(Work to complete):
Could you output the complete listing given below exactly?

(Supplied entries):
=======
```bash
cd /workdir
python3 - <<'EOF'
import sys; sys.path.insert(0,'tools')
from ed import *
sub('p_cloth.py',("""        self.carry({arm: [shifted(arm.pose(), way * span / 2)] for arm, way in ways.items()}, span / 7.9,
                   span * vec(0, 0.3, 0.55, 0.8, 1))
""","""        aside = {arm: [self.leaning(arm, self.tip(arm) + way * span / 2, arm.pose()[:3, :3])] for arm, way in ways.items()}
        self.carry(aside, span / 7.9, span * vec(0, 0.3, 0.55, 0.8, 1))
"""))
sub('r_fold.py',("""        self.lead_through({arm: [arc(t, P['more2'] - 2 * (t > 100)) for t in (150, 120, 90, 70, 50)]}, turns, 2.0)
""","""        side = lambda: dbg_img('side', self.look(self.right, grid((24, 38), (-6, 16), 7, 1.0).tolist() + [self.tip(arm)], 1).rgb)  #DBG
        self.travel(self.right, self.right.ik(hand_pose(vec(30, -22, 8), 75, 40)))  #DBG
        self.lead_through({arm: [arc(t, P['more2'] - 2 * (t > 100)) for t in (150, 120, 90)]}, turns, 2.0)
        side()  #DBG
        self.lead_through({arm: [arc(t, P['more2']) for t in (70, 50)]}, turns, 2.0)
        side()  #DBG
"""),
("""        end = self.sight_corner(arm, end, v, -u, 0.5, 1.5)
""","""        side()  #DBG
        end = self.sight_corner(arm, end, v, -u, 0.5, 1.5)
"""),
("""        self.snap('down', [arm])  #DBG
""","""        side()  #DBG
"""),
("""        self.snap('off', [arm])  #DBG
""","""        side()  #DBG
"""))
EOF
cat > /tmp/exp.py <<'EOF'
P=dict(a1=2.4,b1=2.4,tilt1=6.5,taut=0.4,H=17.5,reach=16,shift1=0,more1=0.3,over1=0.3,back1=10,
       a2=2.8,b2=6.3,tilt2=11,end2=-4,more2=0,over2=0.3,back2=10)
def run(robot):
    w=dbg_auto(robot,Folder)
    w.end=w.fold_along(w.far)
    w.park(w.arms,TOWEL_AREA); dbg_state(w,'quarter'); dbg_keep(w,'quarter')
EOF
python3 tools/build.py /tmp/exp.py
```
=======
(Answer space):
```bash
cd /workdir
python3 - <<'EOF'
import sys; sys.path.insert(0,'tools')
from ed import *
sub('p_cloth.py',("""        self.carry({arm: [shifted(arm.pose(), way * span / 2)] for arm, way in ways.items()}, span / 7.9,
                   span * vec(0, 0.3, 0.55, 0.8, 1))
""","""        aside = {arm: [self.leaning(arm, self.tip(arm) + way * span / 2, arm.pose()[:3, :3])] for arm, way in ways.items()}
        self.carry(aside, span / 7.9, span * vec(0, 0.3, 0.55, 0.8, 1))
"""))
sub('r_fold.py',("""        self.lead_through({arm: [arc(t, P['more2'] - 2 * (t > 100)) for t in (150, 120, 90, 70, 50)]}, turns, 2.0)
""","""        side = lambda: dbg_img('side', self.look(self.right, grid((24, 38), (-6, 16), 7, 1.0).tolist() + [self.tip(arm)], 1).rgb)  #DBG
        self.travel(self.right, self.right.ik(hand_pose(vec(30, -22, 8), 75, 40)))  #DBG
        self.lead_through({arm: [arc(t, P['more2'] - 2 * (t > 100)) for t in (150, 120, 90)]}, turns, 2.0)
        side()  #DBG
        self.lead_through({arm: [arc(t, P['more2']) for t in (70, 50)]}, turns, 2.0)
        side()  #DBG
"""),
("""        end = self.sight_corner(arm, end, v, -u, 0.5, 1.5)
""","""        side()  #DBG
        end = self.sight_corner(arm, end, v, -u, 0.5, 1.5)
"""),
("""        self.snap('down', [arm])  #DBG
""","""        side()  #DBG
"""),
("""        self.snap('off', [arm])  #DBG
""","""        side()  #DBG
"""))
EOF
cat > /tmp/exp.py <<'EOF'
P=dict(a1=2.4,b1=2.4,tilt1=6.5,taut=0.4,H=17.5,reach=16,shift1=0,more1=0.3,over1=0.3,back1=10,
       a2=2.8,b2=6.3,tilt2=11,end2=-4,more2=0,over2=0.3,back2=10)
def run(robot):
    w=dbg_auto(robot,Folder)
    w.end=w.fold_along(w.far)
    w.park(w.arms,TOWEL_AREA); dbg_state(w,'quarter'); dbg_keep(w,'quarter')
EOF
python3 tools/build.py /tmp/exp.py
```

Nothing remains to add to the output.